You Only Live Twice"). Et le moins que l’on puisse dire, c’est que dans les deux registres, le fils Tägtgren s’en sort à merveille et démontre que le père a été un bel artisan du talent de sa progéniture.
Au milieu de tout ça, plus qu’une révolution, c’est surtout un
Pain en pleine forme que nous retrouvons et qui fait plaisir à entendre là où nous ne savions pas vraiment quoi attendre du groupe à l’heure actuelle. Un "Not for Sale" irrévérencieux autant dans les textes que ce refrain teintés de sonorités 80 avec le chant grave et unique de Peter (on pense à "Psalms" ici), un "
Go with the Flow" qui joue avec la new-wave (si Depeche Mode rencontrait
Pain) pour multiplier les arrangements synthétiques ou encore un "
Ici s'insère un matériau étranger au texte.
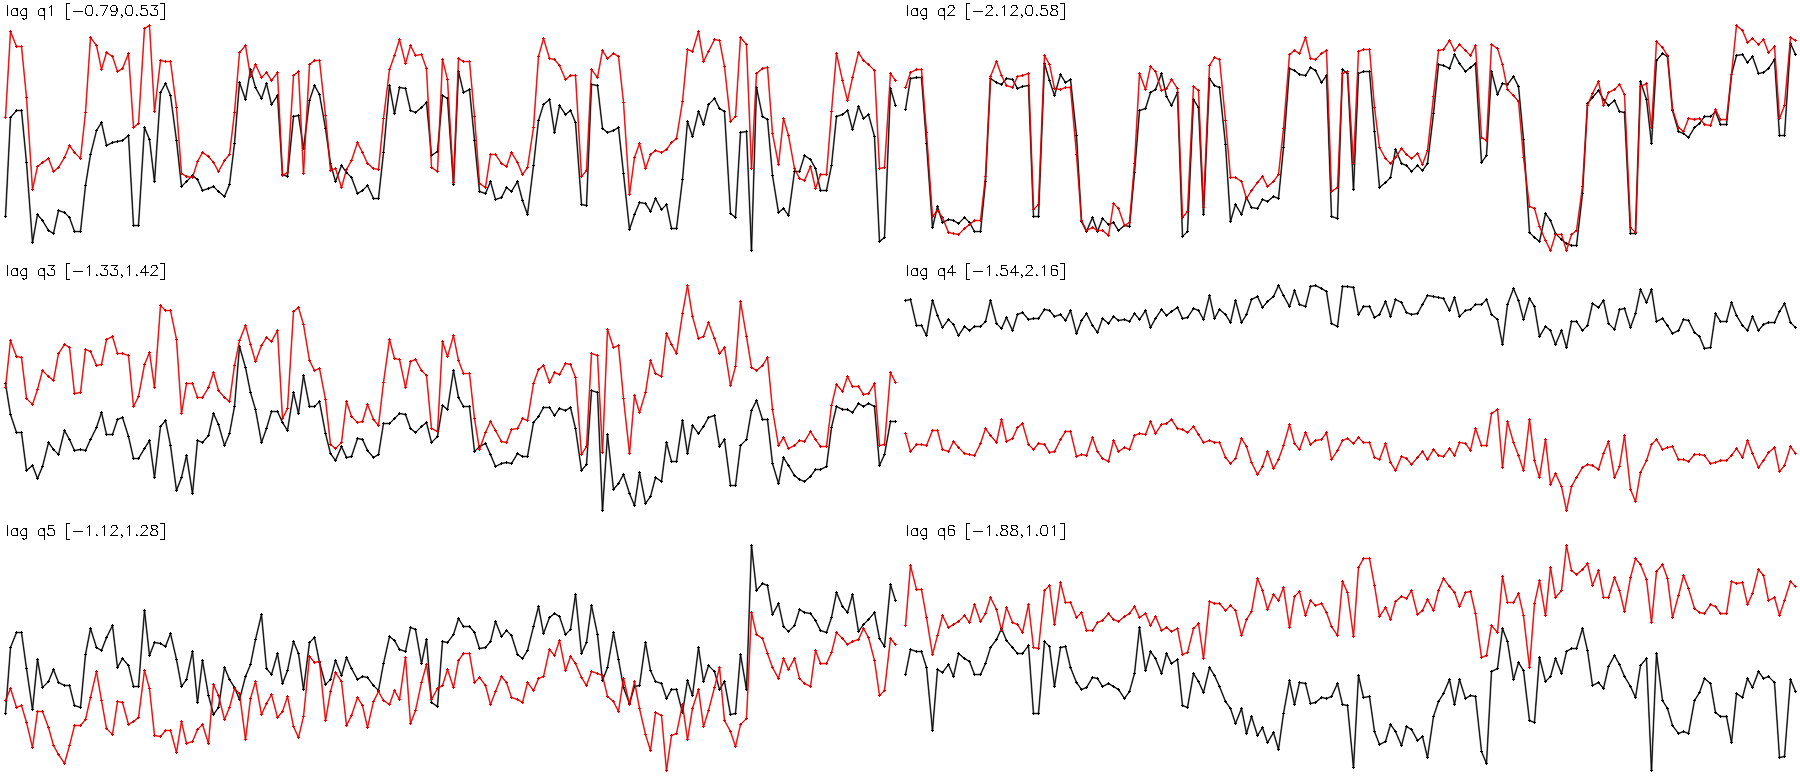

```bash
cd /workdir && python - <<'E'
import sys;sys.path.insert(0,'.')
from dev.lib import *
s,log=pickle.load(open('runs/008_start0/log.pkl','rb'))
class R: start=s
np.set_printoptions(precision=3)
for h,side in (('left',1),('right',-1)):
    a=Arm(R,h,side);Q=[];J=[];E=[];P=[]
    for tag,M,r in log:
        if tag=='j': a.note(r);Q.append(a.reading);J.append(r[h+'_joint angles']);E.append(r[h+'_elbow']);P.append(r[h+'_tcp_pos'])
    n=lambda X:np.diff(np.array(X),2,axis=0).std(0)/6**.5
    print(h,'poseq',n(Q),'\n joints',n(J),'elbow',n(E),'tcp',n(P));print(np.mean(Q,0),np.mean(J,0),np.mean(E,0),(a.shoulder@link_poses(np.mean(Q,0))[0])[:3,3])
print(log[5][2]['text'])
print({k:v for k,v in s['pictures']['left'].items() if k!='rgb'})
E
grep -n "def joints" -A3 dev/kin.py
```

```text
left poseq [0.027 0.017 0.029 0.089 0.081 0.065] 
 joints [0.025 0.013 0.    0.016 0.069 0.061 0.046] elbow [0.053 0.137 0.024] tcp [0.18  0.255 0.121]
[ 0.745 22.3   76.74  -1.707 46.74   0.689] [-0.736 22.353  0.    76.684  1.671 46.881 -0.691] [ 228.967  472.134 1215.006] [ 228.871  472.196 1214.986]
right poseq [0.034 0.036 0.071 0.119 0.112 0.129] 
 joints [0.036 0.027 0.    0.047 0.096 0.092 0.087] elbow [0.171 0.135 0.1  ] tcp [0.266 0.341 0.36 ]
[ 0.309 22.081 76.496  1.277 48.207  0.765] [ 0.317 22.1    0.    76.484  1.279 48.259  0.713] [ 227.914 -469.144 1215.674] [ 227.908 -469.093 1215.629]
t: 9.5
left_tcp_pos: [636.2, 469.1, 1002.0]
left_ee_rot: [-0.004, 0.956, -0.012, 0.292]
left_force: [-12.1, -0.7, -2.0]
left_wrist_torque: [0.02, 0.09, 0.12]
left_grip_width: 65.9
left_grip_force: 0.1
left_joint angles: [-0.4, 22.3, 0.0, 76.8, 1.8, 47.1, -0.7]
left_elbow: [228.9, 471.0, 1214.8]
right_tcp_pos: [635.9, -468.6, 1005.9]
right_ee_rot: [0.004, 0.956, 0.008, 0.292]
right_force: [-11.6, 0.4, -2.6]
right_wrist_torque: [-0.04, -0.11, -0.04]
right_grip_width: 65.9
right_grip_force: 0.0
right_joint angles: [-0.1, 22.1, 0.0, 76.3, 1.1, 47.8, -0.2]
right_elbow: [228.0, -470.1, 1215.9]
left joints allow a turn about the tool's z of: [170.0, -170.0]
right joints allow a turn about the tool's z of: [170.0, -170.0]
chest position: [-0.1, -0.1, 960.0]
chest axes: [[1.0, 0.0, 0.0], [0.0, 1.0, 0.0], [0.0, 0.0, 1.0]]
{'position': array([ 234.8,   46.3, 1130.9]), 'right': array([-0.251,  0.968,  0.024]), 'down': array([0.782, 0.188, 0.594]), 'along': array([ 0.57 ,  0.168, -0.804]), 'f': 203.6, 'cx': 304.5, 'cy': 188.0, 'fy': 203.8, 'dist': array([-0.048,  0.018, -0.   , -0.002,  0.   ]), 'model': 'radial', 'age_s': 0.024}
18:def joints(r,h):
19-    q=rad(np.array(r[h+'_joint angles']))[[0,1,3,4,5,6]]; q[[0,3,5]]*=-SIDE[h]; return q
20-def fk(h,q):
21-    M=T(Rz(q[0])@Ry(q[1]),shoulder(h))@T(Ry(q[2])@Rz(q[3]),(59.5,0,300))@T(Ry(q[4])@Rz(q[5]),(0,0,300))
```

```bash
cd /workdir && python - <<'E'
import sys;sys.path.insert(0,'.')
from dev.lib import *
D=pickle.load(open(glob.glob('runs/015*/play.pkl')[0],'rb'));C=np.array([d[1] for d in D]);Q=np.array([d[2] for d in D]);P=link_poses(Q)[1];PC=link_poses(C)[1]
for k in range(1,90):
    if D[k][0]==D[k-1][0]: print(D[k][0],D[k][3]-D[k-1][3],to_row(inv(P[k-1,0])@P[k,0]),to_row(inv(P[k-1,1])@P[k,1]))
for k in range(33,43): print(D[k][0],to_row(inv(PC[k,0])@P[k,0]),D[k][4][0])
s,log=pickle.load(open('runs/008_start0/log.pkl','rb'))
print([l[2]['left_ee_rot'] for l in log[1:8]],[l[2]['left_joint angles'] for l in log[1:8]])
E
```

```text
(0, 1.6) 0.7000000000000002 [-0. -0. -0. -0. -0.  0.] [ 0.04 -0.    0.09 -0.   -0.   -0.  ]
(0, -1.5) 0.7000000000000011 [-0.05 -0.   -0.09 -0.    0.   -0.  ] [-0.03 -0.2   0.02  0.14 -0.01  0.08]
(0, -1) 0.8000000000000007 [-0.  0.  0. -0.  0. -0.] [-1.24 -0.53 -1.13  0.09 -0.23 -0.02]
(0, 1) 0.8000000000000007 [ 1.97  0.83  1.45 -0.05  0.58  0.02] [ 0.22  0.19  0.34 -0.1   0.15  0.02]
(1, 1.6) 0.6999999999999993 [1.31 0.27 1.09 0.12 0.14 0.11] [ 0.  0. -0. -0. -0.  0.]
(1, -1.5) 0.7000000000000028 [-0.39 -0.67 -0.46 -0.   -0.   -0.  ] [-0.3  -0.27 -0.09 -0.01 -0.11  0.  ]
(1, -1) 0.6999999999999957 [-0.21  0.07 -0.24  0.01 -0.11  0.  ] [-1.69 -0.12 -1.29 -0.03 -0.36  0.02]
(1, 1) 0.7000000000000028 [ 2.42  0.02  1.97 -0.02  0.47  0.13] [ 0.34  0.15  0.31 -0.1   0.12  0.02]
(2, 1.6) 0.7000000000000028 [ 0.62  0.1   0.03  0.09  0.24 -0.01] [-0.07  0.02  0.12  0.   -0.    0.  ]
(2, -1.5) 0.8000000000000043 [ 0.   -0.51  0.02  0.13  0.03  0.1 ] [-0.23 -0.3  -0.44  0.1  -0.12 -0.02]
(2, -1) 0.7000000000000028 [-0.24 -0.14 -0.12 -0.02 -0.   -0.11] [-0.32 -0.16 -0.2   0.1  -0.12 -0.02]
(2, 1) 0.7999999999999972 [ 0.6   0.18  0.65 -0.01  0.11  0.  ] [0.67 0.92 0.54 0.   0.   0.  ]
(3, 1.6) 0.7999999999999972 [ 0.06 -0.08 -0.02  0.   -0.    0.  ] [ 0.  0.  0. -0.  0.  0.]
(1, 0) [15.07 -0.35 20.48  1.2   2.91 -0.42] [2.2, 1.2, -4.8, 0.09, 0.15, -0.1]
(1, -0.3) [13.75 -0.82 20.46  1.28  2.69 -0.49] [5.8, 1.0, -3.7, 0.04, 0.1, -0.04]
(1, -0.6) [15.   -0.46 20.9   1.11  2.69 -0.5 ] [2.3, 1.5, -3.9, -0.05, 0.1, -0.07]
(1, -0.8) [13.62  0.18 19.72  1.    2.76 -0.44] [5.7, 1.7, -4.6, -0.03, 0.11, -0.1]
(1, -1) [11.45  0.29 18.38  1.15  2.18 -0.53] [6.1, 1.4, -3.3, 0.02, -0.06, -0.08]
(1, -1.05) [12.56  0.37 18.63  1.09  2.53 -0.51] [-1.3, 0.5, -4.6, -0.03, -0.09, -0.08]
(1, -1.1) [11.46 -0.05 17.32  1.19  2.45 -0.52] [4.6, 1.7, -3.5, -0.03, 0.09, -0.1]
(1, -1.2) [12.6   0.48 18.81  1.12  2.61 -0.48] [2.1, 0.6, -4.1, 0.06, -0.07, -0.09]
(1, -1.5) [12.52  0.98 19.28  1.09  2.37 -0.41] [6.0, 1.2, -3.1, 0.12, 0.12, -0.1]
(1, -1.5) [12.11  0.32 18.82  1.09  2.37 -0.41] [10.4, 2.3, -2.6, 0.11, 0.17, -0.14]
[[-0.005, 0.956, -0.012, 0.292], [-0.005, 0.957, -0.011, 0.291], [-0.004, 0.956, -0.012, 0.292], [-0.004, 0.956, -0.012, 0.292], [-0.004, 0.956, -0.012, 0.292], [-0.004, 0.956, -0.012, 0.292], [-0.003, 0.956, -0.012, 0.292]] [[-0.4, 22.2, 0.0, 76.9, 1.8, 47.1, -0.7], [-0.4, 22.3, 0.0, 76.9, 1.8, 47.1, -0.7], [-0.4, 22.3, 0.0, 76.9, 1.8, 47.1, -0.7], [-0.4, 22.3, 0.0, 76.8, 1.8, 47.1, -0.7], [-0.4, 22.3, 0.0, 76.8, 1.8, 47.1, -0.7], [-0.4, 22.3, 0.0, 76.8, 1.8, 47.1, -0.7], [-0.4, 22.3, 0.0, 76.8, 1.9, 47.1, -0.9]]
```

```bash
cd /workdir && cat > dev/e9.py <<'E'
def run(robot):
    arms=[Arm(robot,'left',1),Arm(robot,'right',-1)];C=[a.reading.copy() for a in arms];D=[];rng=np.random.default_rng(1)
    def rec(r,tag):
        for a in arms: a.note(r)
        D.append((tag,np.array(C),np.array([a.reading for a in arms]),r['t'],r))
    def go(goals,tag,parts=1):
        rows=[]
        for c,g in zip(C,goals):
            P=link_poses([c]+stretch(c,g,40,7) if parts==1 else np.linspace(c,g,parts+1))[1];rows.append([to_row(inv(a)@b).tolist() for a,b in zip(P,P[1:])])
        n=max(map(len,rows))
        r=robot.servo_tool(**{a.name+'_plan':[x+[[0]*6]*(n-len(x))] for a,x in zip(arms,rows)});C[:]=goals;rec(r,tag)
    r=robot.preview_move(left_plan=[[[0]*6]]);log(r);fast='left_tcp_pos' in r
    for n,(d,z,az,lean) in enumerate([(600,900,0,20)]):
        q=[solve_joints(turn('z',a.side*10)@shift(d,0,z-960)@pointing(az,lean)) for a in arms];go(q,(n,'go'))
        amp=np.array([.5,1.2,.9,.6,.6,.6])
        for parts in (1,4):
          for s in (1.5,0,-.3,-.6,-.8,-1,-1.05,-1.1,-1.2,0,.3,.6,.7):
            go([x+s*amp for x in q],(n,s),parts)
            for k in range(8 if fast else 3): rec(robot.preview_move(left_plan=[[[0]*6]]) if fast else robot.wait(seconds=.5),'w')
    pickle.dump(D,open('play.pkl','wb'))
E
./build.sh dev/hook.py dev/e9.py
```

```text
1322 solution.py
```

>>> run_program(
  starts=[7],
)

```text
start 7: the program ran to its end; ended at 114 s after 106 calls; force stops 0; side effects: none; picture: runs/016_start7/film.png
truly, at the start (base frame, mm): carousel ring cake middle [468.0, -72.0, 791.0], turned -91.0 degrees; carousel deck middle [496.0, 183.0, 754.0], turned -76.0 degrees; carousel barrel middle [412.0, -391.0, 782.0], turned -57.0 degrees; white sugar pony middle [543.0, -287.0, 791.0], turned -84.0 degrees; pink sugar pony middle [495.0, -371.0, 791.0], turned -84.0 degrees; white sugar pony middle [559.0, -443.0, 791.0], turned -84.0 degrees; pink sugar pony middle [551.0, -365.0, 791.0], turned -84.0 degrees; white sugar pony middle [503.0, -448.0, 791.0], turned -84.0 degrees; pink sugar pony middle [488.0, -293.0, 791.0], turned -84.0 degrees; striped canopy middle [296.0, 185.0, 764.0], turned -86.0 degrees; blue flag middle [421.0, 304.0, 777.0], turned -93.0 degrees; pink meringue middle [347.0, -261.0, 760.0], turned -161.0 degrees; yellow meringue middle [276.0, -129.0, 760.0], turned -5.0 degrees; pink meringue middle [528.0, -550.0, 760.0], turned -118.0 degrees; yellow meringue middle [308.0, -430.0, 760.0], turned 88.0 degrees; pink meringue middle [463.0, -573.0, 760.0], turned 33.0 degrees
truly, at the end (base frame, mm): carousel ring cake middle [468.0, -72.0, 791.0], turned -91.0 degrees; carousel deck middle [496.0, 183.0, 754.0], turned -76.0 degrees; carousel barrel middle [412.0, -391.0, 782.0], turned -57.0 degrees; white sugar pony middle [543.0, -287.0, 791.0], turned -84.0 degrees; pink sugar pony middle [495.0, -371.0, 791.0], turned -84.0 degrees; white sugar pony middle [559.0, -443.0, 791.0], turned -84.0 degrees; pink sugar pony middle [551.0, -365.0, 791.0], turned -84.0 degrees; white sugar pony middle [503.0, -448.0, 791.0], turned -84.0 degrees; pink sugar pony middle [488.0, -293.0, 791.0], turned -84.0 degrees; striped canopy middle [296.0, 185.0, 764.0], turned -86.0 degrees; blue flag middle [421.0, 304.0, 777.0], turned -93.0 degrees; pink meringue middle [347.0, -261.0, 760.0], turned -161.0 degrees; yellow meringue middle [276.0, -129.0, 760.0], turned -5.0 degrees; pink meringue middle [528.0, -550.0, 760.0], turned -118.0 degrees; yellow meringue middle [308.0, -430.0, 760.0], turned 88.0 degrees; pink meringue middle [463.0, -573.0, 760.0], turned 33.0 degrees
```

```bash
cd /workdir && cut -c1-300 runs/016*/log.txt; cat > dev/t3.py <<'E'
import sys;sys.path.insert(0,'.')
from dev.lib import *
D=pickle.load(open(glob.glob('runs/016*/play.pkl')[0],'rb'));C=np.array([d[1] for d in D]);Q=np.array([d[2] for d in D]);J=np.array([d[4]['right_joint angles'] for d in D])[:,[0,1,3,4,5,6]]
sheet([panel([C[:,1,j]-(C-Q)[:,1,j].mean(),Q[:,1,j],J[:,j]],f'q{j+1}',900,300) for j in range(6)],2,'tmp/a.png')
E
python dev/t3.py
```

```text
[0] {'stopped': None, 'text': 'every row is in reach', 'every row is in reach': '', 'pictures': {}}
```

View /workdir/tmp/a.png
Push the Pusher" qui s’articule autour d’un riff massif et d’un refrain assez radical comme en leur temps "Walking on
Glass", "
Nailed to the
Ground" ou "Feed the Demons". Des titres qui s'enchaînent de façon logique et cohérente et dont on retient souvent des éléments pour donner envie d’y revenir. "
Party in My Head", dans ce contexte, fait office de joyeux bordel “hit single” qui n’aurait visiblement pas été déconnant à l’Eurovision (pour ceux qui ont remarqué que le refrain de "Rim Tim Tagi Dim" de Baby Lasagna - le candidat croate - avait de sérieuses ressemblances pour ne pas dire plus) et qui pourra devenir un autre moment pour headbanger en rythme avec Peter.
Le titre éponyme se veut plus mélancolique, évoquant le cancer et la maladie, trouvant sa force dans une interprétation pleine de pudeur prenant aux tripes. On pourrait presque retirer les arrangements pour en faire un titre acoustique, ce qu’il est parfois presque, la guitare clean se parant de reverb et la batterie s’effaçant au profit d’une boite à rythme. On regrettera un peu plus la présence de "
My Angel", titre electro pop où Peter avait collaboré avec Cécile Siméone (le titre avait disparu de la circulation et des plateformes de streaming) mais qui ressemble plutôt à un titre de
Pain passé à la moulinette de Mylene Farmer (avec des orchestrations qui sortent de "
Nothing Remains the Same"). Cette fin d’album tombe d’ailleurs un peu à plat puisque "Fair Game", juste après, reste dans ce registre de balade mélancolique conférant à ce final un côté mou et peu engageant.
Néanmoins, cela n’enlève rien au reste du disque qui ramène fièrement
Pain au centre des débats et, espérons-le, avec une fréquence de sorties plus cadencée. "
I Am". Oui,
Pain existe toujours, animé par ses machines et sa volonté. Entre furie et indus, un retour que nous n’attendions plus mais que nous accueillons pleinement.
Totalement d'accord, un gros feeling Dancing With The Dead/Psalms Of Extinction, et du très bon malgré un gros manque de nouveautés (ça passe pour celui-là, mais sur le prochaine va falloir enclencher la vitesse supérieure) et une fin d'album un peu... mollassonne.
Toujours un plaisir de lire tes chroniques Eternalis.
Oui, ce "I Am" fait plaisir après le moyen "Coming Home". J'espère que le père "tas-d'graines" va continuer à nous régaler.